Boas, known as Papa Franz to his students, was born in Prussia. He earned a
Ph.D. in physics in 1881 without particular distinction, and, bored with that
line of inquiry, looked for a new challenge. Having grown up with tales of
Arctic adventure, he embarked for Baffin Island in Canada, where he spent
months living among the Inuit. He watched them collect food, coexist with their
spouses and children, play games, and get sick.
To his
surprise, he found that these were not people outside of time, but individuals
with personal histories. One of his main informants, a man named Signa, had
been born elsewhere and moved to the village of Kekerten as a child. When an
outbreak of diphtheria struck, the locals were disappointed that “Herr Doktor”
Boas was of no help. He realized the limitations of his own knowledge, and the
appropriateness of the education that Inuit children received for the way of
life they were living.

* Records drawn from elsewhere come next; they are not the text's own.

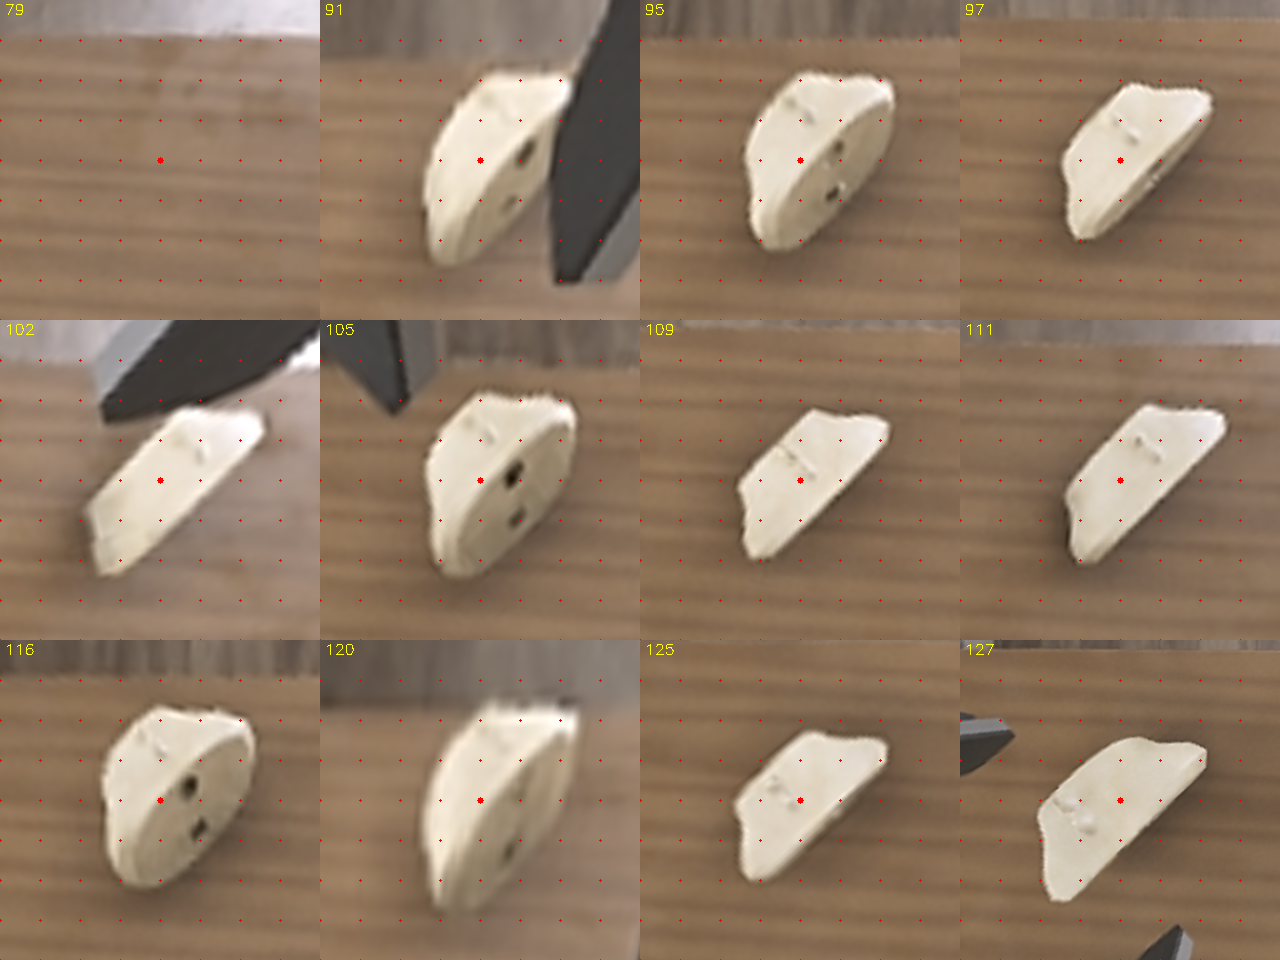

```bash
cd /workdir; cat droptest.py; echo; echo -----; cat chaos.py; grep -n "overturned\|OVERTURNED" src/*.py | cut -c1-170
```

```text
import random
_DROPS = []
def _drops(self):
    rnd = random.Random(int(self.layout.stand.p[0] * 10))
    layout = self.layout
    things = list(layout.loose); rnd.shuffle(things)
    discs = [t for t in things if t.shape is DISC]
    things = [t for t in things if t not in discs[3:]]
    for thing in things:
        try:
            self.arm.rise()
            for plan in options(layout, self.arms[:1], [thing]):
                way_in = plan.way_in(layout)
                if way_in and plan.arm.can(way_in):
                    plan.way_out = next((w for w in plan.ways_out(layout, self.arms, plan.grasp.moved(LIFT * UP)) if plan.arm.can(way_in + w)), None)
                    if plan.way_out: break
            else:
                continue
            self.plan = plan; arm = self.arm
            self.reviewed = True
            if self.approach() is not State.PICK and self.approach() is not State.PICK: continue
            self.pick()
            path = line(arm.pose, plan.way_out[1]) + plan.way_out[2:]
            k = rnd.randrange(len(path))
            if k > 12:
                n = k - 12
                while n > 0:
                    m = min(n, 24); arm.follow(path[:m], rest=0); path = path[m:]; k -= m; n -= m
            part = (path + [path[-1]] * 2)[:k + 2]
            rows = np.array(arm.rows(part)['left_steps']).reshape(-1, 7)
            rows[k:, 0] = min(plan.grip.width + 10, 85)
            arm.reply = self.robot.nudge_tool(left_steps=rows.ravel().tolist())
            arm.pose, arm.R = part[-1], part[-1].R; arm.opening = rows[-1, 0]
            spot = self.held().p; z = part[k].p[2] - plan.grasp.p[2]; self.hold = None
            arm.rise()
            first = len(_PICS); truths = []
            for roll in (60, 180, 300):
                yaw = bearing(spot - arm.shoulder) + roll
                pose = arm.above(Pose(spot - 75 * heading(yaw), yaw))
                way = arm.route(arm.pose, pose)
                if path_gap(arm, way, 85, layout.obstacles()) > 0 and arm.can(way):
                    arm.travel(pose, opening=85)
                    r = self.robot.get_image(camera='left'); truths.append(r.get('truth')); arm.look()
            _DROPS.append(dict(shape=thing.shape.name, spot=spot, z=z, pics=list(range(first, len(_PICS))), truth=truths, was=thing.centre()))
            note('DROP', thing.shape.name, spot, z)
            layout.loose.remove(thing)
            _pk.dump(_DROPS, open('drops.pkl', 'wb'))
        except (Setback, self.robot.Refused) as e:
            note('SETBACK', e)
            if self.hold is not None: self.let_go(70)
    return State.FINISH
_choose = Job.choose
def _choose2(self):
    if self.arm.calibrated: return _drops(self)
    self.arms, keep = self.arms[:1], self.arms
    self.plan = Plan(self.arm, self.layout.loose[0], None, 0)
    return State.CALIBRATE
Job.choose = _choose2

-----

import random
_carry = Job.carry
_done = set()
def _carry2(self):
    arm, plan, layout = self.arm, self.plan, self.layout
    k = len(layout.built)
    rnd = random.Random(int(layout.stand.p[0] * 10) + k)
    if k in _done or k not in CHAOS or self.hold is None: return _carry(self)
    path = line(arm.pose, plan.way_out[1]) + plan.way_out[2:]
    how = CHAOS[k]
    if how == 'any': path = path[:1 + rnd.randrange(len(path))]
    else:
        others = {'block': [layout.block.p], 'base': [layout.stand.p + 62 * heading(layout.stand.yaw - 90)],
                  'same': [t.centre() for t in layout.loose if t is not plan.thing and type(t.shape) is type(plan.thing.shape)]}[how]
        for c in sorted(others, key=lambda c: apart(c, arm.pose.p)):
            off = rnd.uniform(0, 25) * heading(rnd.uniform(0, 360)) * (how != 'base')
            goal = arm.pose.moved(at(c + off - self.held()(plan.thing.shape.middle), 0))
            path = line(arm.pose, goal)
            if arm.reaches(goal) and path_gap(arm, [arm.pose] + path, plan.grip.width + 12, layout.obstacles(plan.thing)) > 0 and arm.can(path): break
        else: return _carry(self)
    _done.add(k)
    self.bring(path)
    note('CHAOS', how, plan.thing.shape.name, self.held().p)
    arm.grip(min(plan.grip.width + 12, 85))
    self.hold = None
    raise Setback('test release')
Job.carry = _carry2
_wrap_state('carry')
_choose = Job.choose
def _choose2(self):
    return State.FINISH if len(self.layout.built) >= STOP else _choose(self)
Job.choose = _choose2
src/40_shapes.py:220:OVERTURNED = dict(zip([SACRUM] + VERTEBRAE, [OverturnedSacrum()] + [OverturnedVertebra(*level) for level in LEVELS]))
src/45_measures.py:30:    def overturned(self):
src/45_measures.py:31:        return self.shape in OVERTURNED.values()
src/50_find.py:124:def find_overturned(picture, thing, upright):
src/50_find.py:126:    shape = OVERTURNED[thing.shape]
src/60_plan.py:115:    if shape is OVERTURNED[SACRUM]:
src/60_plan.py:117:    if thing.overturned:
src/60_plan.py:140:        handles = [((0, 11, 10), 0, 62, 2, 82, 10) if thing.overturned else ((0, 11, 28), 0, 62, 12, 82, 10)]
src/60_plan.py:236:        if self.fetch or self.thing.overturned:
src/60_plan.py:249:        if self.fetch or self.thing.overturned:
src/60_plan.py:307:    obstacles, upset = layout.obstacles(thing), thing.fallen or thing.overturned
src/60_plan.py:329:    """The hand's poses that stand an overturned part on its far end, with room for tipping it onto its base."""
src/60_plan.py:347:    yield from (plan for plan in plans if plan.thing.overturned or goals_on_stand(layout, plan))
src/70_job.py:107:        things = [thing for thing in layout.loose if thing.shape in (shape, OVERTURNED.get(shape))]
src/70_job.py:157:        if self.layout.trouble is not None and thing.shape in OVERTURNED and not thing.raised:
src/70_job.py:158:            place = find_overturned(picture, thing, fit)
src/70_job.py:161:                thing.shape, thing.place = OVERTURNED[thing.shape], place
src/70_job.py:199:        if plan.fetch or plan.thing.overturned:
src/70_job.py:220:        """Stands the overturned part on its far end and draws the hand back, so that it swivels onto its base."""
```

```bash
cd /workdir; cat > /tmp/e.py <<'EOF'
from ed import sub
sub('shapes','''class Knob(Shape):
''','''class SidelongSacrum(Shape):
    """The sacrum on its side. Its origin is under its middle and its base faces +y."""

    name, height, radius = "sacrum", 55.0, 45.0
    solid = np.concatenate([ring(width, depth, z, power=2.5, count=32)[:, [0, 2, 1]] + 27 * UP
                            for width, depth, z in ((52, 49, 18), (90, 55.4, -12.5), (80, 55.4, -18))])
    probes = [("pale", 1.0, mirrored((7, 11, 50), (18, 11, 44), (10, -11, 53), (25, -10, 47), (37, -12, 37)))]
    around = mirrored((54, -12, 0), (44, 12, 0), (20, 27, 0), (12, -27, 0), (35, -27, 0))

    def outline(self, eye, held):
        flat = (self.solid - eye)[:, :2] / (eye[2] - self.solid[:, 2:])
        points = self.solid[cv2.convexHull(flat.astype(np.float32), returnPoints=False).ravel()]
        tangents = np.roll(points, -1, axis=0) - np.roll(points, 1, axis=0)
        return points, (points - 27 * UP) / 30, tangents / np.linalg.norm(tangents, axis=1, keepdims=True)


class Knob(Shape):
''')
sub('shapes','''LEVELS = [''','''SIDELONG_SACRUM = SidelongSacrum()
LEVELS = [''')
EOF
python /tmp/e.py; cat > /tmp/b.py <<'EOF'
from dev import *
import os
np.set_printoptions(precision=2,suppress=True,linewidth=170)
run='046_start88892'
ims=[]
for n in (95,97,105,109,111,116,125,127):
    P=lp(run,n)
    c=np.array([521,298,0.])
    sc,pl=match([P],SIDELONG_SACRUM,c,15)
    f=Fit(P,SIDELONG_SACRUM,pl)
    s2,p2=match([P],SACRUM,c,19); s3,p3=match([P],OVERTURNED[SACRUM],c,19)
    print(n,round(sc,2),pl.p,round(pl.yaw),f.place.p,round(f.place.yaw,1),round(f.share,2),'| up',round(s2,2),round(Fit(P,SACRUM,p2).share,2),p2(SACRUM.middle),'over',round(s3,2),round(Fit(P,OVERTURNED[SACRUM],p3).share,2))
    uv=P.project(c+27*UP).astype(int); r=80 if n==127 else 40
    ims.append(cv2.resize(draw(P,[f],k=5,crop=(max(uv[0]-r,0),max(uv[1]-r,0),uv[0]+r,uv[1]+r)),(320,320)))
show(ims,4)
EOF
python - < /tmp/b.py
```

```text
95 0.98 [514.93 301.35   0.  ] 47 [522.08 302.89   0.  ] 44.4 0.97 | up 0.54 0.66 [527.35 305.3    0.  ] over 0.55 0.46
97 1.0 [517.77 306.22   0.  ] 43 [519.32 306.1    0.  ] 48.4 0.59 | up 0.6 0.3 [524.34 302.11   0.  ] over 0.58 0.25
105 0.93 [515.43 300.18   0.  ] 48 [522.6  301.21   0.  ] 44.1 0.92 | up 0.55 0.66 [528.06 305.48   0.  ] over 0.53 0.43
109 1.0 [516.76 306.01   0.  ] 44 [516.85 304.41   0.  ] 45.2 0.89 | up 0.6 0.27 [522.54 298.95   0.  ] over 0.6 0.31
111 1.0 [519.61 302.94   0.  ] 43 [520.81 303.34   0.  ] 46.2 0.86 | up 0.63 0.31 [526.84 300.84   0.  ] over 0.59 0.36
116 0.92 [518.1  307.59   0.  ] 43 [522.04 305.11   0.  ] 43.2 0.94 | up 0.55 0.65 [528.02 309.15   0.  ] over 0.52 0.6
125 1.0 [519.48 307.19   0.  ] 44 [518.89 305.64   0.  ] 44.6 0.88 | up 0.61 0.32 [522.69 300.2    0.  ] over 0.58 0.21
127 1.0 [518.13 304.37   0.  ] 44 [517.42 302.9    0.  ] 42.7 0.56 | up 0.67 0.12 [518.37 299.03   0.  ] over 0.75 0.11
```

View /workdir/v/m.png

Most of all, he came to see his research subjects as
real, complete people. “I often ask myself what advantages our ‘good society’
possess over that of the ‘savages’ and the more I see of their customs, I find
that we really have no right to look down upon them contemptuously,” he wrote.
“We should not censure them for their conventions and superstitions, since we
‘highly educated’ people are relatively much worse.”
For
Boas, however, there was no smooth path to academic employment. He worked for
the Chicago World’s Fair of 1893 (which featured both the first Ferris Wheel as
well as displays of living “natives” from around the world up and down the
Midway), designing an Anthropology Building. Visitors could have their cranial
measurements taken on the spot, in keeping with the voguish interest in
phrenology. But the findings inside the building didn’t really conform to what
the phrenologists thought they would: mulattoes in the United States, it was
found, were the same height as white people; the fingerprints of North American
Indians were all unique; head shapes within community groups varied widely, and
even changed over the course of a lifetime. Boas began to conclude that
scientists were making mistakes because of their own cultural prejudices, and
adopting theories even though they did not conform to observable data.
In 1897,
Boas at last joined the faculty at Columbia, his salary underwritten by a
wealthy uncle. His first popular book, The Mind of Primitive Man of 1911,
argued against the view of human history as a great contest between races.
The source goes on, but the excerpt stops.